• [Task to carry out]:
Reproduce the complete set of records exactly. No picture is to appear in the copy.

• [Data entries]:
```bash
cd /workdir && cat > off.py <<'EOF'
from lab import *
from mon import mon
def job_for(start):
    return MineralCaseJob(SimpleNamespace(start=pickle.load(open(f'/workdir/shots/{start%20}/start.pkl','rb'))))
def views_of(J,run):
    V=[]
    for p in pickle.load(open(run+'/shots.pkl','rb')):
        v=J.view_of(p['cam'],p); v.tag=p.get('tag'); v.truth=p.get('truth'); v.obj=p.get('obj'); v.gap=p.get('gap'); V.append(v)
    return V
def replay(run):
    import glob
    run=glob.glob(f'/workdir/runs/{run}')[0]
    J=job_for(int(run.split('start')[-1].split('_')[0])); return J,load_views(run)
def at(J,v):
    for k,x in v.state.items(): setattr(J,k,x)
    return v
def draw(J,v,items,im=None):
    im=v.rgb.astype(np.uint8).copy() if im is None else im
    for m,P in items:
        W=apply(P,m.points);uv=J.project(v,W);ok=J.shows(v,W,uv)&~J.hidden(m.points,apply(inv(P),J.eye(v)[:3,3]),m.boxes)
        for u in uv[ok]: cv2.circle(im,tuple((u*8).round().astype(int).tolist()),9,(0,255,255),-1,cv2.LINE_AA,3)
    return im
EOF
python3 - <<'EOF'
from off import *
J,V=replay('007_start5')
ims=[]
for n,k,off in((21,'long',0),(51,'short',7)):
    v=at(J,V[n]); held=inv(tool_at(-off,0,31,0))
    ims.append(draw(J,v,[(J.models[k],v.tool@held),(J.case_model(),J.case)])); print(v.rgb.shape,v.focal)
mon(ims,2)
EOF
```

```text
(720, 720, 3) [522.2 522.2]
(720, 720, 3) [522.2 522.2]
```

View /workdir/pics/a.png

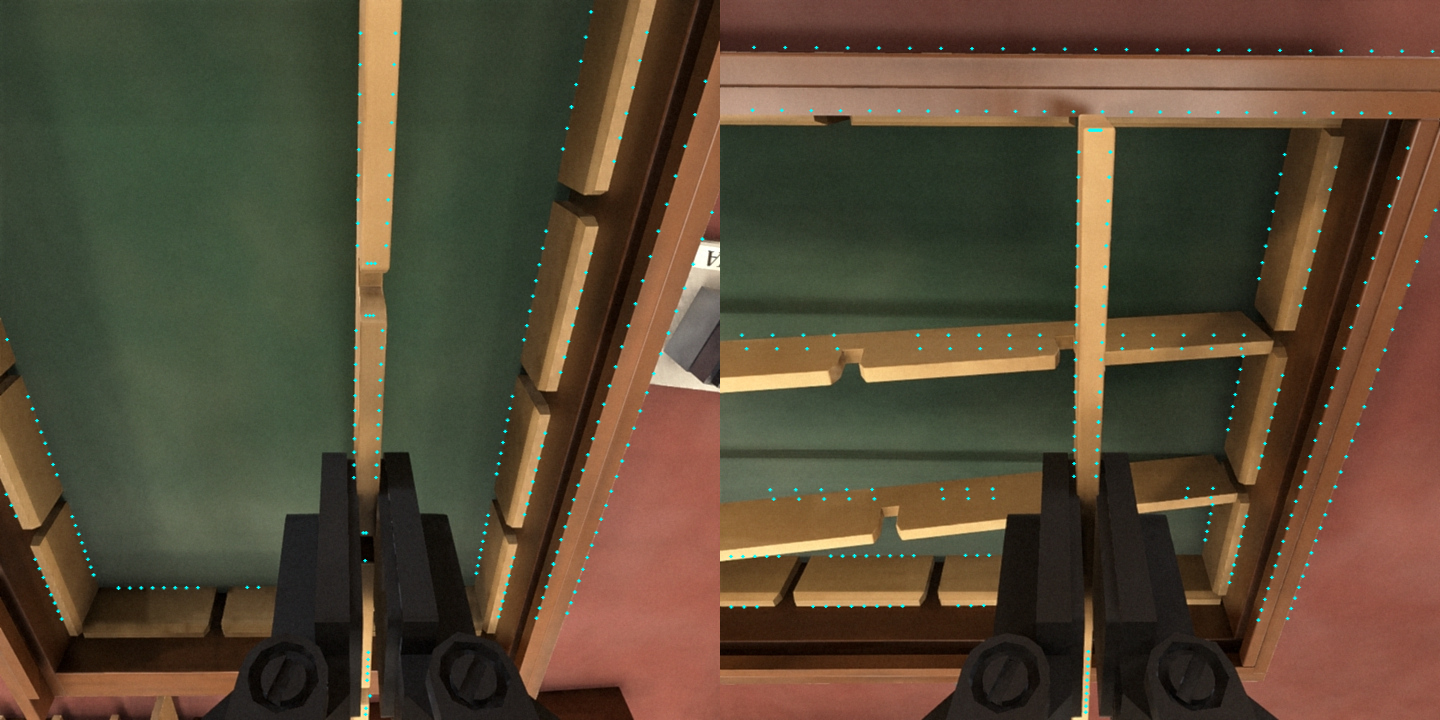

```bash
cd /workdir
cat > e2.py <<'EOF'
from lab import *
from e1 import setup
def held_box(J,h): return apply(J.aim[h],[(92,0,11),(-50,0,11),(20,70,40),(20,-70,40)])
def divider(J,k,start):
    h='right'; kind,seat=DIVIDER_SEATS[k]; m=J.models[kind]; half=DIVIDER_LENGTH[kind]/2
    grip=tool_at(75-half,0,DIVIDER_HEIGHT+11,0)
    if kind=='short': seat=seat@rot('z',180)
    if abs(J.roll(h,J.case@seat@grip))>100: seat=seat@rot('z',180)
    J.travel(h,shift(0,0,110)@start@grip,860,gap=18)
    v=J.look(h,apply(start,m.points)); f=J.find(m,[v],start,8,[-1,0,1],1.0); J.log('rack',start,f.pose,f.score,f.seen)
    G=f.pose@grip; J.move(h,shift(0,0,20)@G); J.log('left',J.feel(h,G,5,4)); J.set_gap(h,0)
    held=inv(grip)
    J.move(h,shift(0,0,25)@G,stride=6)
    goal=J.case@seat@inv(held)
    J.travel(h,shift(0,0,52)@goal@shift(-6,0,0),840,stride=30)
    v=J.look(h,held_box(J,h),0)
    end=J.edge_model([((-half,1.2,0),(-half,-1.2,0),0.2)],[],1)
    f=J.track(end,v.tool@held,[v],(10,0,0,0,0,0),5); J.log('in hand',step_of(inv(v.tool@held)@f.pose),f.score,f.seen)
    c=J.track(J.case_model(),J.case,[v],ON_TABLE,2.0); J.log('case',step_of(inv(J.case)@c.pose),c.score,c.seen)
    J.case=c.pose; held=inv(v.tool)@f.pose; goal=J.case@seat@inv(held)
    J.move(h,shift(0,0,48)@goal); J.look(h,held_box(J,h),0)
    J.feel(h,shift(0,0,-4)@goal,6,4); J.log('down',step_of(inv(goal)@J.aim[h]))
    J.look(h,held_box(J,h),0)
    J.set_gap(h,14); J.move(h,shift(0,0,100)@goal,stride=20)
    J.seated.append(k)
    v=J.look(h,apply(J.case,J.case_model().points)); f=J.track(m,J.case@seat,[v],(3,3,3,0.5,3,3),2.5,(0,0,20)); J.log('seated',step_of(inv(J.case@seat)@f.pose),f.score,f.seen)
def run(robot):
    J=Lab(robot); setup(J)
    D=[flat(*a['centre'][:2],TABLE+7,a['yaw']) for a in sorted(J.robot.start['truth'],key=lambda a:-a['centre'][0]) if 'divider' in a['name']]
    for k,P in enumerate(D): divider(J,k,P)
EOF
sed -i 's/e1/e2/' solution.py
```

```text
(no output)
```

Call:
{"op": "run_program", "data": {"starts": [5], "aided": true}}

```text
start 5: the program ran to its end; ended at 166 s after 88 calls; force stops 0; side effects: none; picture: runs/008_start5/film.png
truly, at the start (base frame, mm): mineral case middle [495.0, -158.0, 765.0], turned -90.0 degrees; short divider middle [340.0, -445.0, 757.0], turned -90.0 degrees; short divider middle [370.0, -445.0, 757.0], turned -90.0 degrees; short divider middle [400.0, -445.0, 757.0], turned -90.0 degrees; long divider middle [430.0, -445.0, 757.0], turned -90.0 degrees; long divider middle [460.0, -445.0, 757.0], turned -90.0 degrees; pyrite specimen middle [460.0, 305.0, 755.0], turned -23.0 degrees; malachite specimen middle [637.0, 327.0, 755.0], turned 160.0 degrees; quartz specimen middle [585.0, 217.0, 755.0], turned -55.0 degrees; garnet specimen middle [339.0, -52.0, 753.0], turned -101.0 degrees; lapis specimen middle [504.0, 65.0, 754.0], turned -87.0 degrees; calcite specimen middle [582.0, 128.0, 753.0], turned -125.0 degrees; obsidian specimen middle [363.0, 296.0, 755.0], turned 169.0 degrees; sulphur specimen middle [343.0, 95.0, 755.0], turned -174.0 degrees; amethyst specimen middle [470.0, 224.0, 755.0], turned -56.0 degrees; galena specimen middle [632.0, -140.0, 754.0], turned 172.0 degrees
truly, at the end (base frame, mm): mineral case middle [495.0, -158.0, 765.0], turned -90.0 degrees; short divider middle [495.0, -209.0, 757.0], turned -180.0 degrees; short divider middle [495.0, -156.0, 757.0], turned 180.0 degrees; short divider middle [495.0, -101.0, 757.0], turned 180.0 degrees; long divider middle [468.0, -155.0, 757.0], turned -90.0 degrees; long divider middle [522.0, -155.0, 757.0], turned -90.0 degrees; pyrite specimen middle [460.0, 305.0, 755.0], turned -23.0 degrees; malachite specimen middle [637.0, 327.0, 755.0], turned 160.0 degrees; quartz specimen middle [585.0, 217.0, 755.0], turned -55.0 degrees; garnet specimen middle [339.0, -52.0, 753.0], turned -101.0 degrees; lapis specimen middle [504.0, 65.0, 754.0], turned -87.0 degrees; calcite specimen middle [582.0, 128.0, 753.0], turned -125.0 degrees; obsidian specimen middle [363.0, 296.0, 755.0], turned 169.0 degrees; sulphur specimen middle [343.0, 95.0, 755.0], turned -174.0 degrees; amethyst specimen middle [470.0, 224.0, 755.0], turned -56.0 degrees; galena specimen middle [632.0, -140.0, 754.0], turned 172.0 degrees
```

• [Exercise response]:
```bash
cd /workdir && cat > off.py <<'EOF'
from lab import *
from mon import mon
def job_for(start):
    return MineralCaseJob(SimpleNamespace(start=pickle.load(open(f'/workdir/shots/{start%20}/start.pkl','rb'))))
def views_of(J,run):
    V=[]
    for p in pickle.load(open(run+'/shots.pkl','rb')):
        v=J.view_of(p['cam'],p); v.tag=p.get('tag'); v.truth=p.get('truth'); v.obj=p.get('obj'); v.gap=p.get('gap'); V.append(v)
    return V
def replay(run):
    import glob
    run=glob.glob(f'/workdir/runs/{run}')[0]
    J=job_for(int(run.split('start')[-1].split('_')[0])); return J,load_views(run)
def at(J,v):
    for k,x in v.state.items(): setattr(J,k,x)
    return v
def draw(J,v,items,im=None):
    im=v.rgb.astype(np.uint8).copy() if im is None else im
    for m,P in items:
        W=apply(P,m.points);uv=J.project(v,W);ok=J.shows(v,W,uv)&~J.hidden(m.points,apply(inv(P),J.eye(v)[:3,3]),m.boxes)
        for u in uv[ok]: cv2.circle(im,tuple((u*8).round().astype(int).tolist()),9,(0,255,255),-1,cv2.LINE_AA,3)
    return im
EOF
python3 - <<'EOF'
from off import *
J,V=replay('007_start5')
ims=[]
for n,k,off in((21,'long',0),(51,'short',7)):
    v=at(J,V[n]); held=inv(tool_at(-off,0,31,0))
    ims.append(draw(J,v,[(J.models[k],v.tool@held),(J.case_model(),J.case)])); print(v.rgb.shape,v.focal)
mon(ims,2)
EOF
```

```text
(720, 720, 3) [522.2 522.2]
(720, 720, 3) [522.2 522.2]
```

View /workdir/pics/a.png


```bash
cd /workdir
cat > e2.py <<'EOF'
from lab import *
from e1 import setup
def held_box(J,h): return apply(J.aim[h],[(92,0,11),(-50,0,11),(20,70,40),(20,-70,40)])
def divider(J,k,start):
    h='right'; kind,seat=DIVIDER_SEATS[k]; m=J.models[kind]; half=DIVIDER_LENGTH[kind]/2
    grip=tool_at(75-half,0,DIVIDER_HEIGHT+11,0)
    if kind=='short': seat=seat@rot('z',180)
    if abs(J.roll(h,J.case@seat@grip))>100: seat=seat@rot('z',180)
    J.travel(h,shift(0,0,110)@start@grip,860,gap=18)
    v=J.look(h,apply(start,m.points)); f=J.find(m,[v],start,8,[-1,0,1],1.0); J.log('rack',start,f.pose,f.score,f.seen)
    G=f.pose@grip; J.move(h,shift(0,0,20)@G); J.log('left',J.feel(h,G,5,4)); J.set_gap(h,0)
    held=inv(grip)
    J.move(h,shift(0,0,25)@G,stride=6)
    goal=J.case@seat@inv(held)
    J.travel(h,shift(0,0,52)@goal@shift(-6,0,0),840,stride=30)
    v=J.look(h,held_box(J,h),0)
    end=J.edge_model([((-half,1.2,0),(-half,-1.2,0),0.2)],[],1)
    f=J.track(end,v.tool@held,[v],(10,0,0,0,0,0),5); J.log('in hand',step_of(inv(v.tool@held)@f.pose),f.score,f.seen)
    c=J.track(J.case_model(),J.case,[v],ON_TABLE,2.0); J.log('case',step_of(inv(J.case)@c.pose),c.score,c.seen)
    J.case=c.pose; held=inv(v.tool)@f.pose; goal=J.case@seat@inv(held)
    J.move(h,shift(0,0,48)@goal); J.look(h,held_box(J,h),0)
    J.feel(h,shift(0,0,-4)@goal,6,4); J.log('down',step_of(inv(goal)@J.aim[h]))
    J.look(h,held_box(J,h),0)
    J.set_gap(h,14); J.move(h,shift(0,0,100)@goal,stride=20)
    J.seated.append(k)
    v=J.look(h,apply(J.case,J.case_model().points)); f=J.track(m,J.case@seat,[v],(3,3,3,0.5,3,3),2.5,(0,0,20)); J.log('seated',step_of(inv(J.case@seat)@f.pose),f.score,f.seen)
def run(robot):
    J=Lab(robot); setup(J)
    D=[flat(*a['centre'][:2],TABLE+7,a['yaw']) for a in sorted(J.robot.start['truth'],key=lambda a:-a['centre'][0]) if 'divider' in a['name']]
    for k,P in enumerate(D): divider(J,k,P)
EOF
sed -i 's/e1/e2/' solution.py
```

```text
(no output)
```

Call:
{"op": "run_program", "data": {"starts": [5], "aided": true}}

```text
start 5: the program ran to its end; ended at 166 s after 88 calls; force stops 0; side effects: none; picture: runs/008_start5/film.png
truly, at the start (base frame, mm): mineral case middle [495.0, -158.0, 765.0], turned -90.0 degrees; short divider middle [340.0, -445.0, 757.0], turned -90.0 degrees; short divider middle [370.0, -445.0, 757.0], turned -90.0 degrees; short divider middle [400.0, -445.0, 757.0], turned -90.0 degrees; long divider middle [430.0, -445.0, 757.0], turned -90.0 degrees; long divider middle [460.0, -445.0, 757.0], turned -90.0 degrees; pyrite specimen middle [460.0, 305.0, 755.0], turned -23.0 degrees; malachite specimen middle [637.0, 327.0, 755.0], turned 160.0 degrees; quartz specimen middle [585.0, 217.0, 755.0], turned -55.0 degrees; garnet specimen middle [339.0, -52.0, 753.0], turned -101.0 degrees; lapis specimen middle [504.0, 65.0, 754.0], turned -87.0 degrees; calcite specimen middle [582.0, 128.0, 753.0], turned -125.0 degrees; obsidian specimen middle [363.0, 296.0, 755.0], turned 169.0 degrees; sulphur specimen middle [343.0, 95.0, 755.0], turned -174.0 degrees; amethyst specimen middle [470.0, 224.0, 755.0], turned -56.0 degrees; galena specimen middle [632.0, -140.0, 754.0], turned 172.0 degrees
truly, at the end (base frame, mm): mineral case middle [495.0, -158.0, 765.0], turned -90.0 degrees; short divider middle [495.0, -209.0, 757.0], turned -180.0 degrees; short divider middle [495.0, -156.0, 757.0], turned 180.0 degrees; short divider middle [495.0, -101.0, 757.0], turned 180.0 degrees; long divider middle [468.0, -155.0, 757.0], turned -90.0 degrees; long divider middle [522.0, -155.0, 757.0], turned -90.0 degrees; pyrite specimen middle [460.0, 305.0, 755.0], turned -23.0 degrees; malachite specimen middle [637.0, 327.0, 755.0], turned 160.0 degrees; quartz specimen middle [585.0, 217.0, 755.0], turned -55.0 degrees; garnet specimen middle [339.0, -52.0, 753.0], turned -101.0 degrees; lapis specimen middle [504.0, 65.0, 754.0], turned -87.0 degrees; calcite specimen middle [582.0, 128.0, 753.0], turned -125.0 degrees; obsidian specimen middle [363.0, 296.0, 755.0], turned 169.0 degrees; sulphur specimen middle [343.0, 95.0, 755.0], turned -174.0 degrees; amethyst specimen middle [470.0, 224.0, 755.0], turned -56.0 degrees; galena specimen middle [632.0, -140.0, 754.0], turned 172.0 degrees
```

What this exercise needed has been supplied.